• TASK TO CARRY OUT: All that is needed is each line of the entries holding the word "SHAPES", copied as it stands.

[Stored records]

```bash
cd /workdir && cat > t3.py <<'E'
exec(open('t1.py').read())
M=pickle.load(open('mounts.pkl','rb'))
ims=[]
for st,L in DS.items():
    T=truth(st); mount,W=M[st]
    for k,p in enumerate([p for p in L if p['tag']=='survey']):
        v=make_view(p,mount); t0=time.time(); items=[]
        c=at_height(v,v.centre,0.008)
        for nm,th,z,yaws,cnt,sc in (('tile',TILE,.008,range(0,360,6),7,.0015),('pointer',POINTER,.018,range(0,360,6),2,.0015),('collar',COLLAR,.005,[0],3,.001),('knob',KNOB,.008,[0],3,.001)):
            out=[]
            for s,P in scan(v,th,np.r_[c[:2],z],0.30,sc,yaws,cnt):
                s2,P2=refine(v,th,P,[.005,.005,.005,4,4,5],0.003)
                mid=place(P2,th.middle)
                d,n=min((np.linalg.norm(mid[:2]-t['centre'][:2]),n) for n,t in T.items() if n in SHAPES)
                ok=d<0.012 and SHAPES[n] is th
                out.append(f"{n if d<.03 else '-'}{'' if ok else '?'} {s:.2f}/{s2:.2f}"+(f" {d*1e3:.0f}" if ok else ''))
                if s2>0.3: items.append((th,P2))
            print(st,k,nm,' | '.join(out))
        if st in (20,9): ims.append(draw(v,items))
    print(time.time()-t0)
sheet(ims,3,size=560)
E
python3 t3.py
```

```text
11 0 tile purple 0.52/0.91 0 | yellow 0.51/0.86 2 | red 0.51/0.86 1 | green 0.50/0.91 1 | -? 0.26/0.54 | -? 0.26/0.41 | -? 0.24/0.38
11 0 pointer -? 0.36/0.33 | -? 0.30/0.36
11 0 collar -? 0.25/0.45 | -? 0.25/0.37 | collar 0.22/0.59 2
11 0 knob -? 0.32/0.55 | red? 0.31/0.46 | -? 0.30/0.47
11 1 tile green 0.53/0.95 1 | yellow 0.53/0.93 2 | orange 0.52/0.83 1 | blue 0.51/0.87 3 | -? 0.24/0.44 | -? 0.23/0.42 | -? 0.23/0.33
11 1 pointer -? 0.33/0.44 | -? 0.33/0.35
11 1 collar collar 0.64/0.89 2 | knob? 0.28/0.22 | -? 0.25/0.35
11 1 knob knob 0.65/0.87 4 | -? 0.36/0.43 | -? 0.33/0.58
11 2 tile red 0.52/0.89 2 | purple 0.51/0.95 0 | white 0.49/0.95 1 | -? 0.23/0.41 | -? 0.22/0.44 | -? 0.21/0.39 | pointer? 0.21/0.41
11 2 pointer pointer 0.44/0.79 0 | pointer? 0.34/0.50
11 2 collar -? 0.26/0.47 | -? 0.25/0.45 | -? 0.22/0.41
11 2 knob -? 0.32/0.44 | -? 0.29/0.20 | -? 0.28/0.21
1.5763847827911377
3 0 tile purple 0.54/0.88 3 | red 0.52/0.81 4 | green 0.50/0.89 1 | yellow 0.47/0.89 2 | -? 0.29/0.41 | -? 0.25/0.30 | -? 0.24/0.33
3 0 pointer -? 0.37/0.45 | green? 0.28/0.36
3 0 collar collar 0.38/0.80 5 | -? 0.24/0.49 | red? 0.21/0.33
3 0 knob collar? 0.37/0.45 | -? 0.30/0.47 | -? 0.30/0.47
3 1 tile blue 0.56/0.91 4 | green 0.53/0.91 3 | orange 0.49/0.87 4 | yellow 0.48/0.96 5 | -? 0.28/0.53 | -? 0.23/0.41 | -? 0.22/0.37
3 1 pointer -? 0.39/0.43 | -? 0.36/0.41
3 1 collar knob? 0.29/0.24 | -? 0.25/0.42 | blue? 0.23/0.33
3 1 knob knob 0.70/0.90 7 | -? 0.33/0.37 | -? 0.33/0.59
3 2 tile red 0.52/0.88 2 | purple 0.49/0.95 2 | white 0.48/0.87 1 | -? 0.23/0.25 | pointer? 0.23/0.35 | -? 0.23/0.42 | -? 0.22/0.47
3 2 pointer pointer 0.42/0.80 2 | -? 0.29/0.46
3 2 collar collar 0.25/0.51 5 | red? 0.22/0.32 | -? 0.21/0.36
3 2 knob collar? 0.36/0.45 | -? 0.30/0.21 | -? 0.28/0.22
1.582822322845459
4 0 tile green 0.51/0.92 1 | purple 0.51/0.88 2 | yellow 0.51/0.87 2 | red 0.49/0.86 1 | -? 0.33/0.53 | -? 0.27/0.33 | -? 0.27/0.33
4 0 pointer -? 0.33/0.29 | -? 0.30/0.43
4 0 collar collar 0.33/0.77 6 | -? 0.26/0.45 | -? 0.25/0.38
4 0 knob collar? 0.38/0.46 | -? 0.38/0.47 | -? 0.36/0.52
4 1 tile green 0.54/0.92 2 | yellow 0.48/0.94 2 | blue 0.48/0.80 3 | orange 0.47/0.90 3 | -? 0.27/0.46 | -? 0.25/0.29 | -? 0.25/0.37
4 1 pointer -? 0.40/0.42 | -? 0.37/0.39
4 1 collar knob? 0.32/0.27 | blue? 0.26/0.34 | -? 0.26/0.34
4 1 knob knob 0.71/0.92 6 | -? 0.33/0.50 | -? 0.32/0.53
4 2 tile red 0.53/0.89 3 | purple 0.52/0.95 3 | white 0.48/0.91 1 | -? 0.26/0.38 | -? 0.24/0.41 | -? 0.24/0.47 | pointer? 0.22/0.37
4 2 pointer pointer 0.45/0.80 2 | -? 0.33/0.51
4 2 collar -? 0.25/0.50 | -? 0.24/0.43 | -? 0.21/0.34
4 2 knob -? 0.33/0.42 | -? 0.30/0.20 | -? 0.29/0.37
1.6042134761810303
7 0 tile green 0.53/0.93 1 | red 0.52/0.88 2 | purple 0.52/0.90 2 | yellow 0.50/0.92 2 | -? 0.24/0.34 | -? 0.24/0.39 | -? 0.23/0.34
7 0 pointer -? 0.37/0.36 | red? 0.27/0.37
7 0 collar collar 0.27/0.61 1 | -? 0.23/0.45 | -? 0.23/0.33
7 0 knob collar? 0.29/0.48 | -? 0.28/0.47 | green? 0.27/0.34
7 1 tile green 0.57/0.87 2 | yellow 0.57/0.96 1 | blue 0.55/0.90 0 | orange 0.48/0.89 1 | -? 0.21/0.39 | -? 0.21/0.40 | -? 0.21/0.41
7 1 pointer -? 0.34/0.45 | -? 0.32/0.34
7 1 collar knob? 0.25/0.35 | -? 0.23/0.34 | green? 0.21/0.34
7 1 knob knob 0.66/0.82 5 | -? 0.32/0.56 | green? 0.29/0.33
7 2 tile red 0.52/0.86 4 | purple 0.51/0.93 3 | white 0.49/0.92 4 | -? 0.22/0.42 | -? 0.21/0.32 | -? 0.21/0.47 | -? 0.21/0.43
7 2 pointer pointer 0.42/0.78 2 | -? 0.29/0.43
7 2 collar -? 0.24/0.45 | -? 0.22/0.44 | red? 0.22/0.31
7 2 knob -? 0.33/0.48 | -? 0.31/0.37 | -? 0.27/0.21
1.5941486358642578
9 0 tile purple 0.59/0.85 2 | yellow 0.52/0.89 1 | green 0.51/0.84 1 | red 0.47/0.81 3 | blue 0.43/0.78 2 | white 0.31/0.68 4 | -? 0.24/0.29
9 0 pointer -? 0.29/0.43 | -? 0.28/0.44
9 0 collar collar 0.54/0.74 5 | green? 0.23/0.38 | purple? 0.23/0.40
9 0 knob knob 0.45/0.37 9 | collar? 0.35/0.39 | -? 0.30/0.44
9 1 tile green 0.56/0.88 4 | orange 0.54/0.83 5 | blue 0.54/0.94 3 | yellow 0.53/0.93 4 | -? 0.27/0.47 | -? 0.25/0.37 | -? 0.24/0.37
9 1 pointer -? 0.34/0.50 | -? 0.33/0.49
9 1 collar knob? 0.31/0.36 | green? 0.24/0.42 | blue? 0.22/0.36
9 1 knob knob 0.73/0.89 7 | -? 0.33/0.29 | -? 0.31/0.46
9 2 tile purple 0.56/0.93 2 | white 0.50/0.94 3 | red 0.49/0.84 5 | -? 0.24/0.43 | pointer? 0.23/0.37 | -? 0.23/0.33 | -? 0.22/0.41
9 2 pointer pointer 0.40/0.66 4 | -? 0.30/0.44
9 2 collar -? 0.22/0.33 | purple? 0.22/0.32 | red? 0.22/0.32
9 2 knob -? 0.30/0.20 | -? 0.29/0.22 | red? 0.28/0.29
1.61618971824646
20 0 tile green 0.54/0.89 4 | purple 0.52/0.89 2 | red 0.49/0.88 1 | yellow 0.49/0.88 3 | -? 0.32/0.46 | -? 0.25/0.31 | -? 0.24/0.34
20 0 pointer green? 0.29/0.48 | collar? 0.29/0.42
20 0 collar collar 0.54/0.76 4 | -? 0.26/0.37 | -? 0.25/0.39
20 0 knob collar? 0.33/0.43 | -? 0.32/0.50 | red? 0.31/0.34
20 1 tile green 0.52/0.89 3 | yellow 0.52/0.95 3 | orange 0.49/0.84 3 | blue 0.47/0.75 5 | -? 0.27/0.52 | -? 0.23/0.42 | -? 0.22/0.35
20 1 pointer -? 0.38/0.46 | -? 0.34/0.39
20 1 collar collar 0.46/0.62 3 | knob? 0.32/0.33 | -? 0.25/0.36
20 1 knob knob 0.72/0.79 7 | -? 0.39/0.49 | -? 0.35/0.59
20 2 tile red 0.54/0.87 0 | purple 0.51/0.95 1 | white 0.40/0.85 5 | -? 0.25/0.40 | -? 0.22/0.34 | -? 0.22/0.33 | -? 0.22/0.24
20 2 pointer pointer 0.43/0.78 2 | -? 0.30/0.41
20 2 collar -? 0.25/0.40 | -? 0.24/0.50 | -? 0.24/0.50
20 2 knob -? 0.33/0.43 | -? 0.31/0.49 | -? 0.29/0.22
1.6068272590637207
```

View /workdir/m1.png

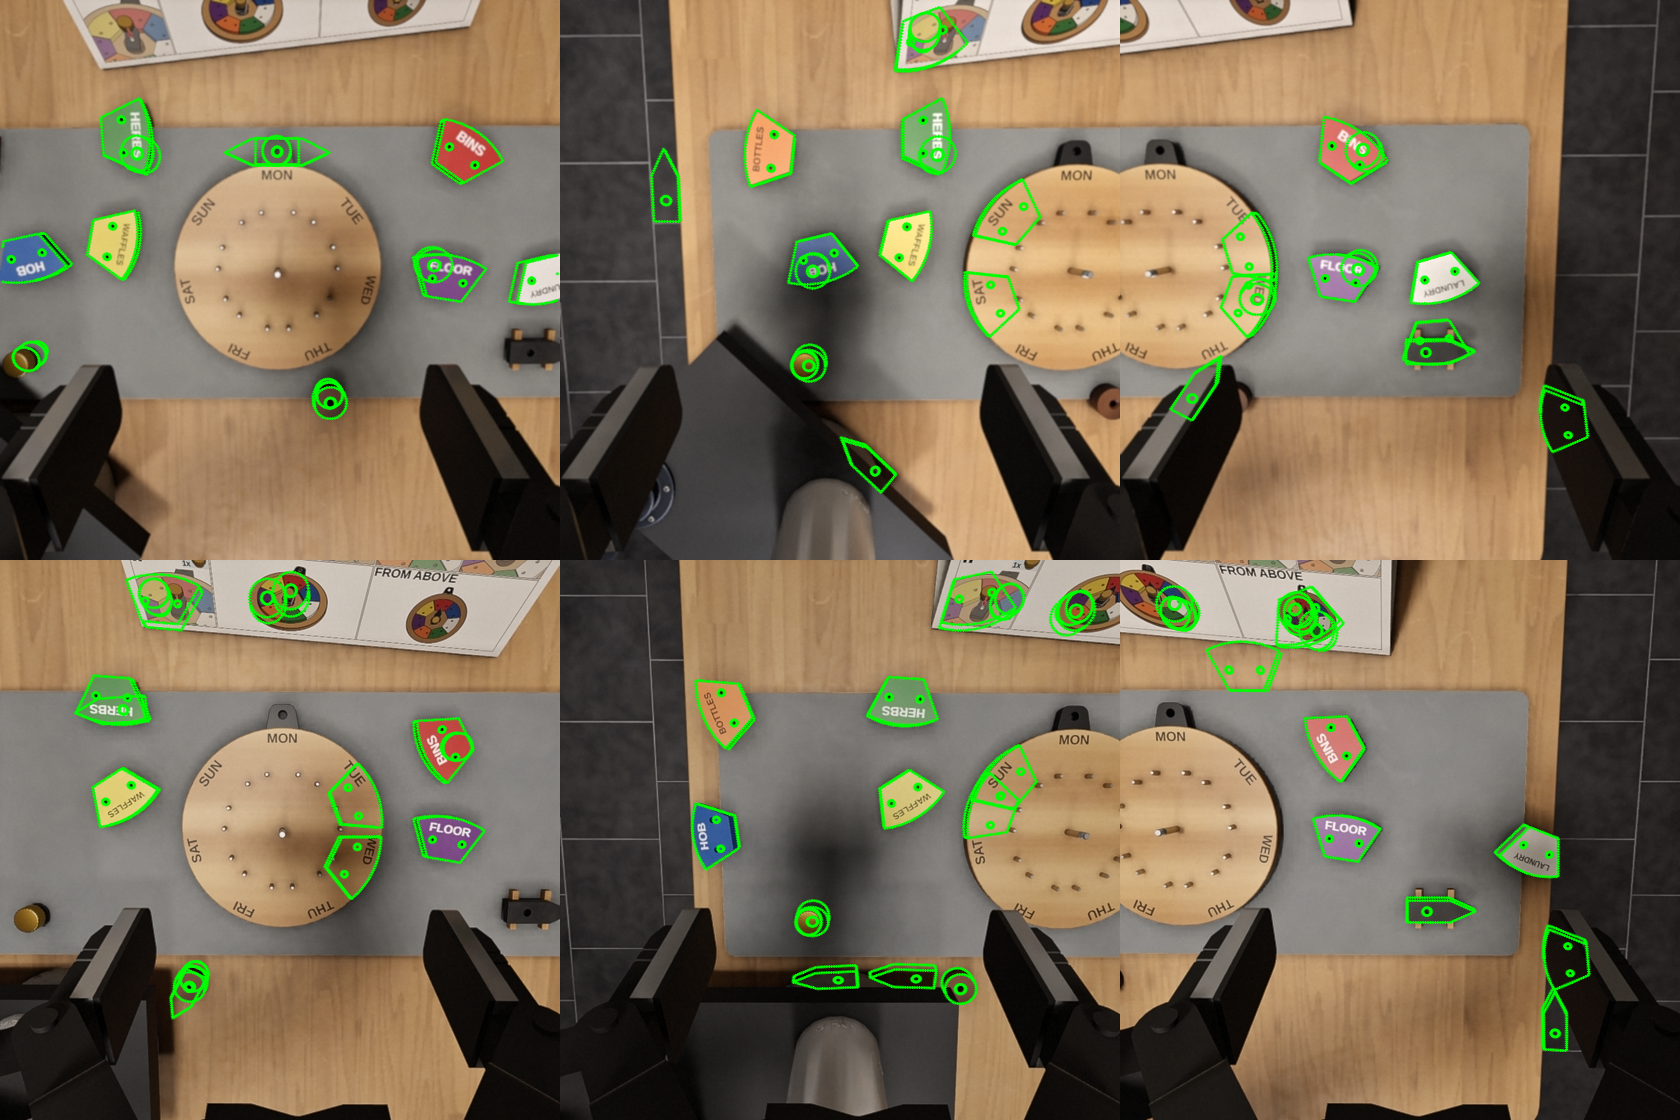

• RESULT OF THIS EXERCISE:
                d,n=min((np.linalg.norm(mid[:2]-t['centre'][:2]),n) for n,t in T.items() if n in SHAPES)
                ok=d<0.012 and SHAPES[n] is th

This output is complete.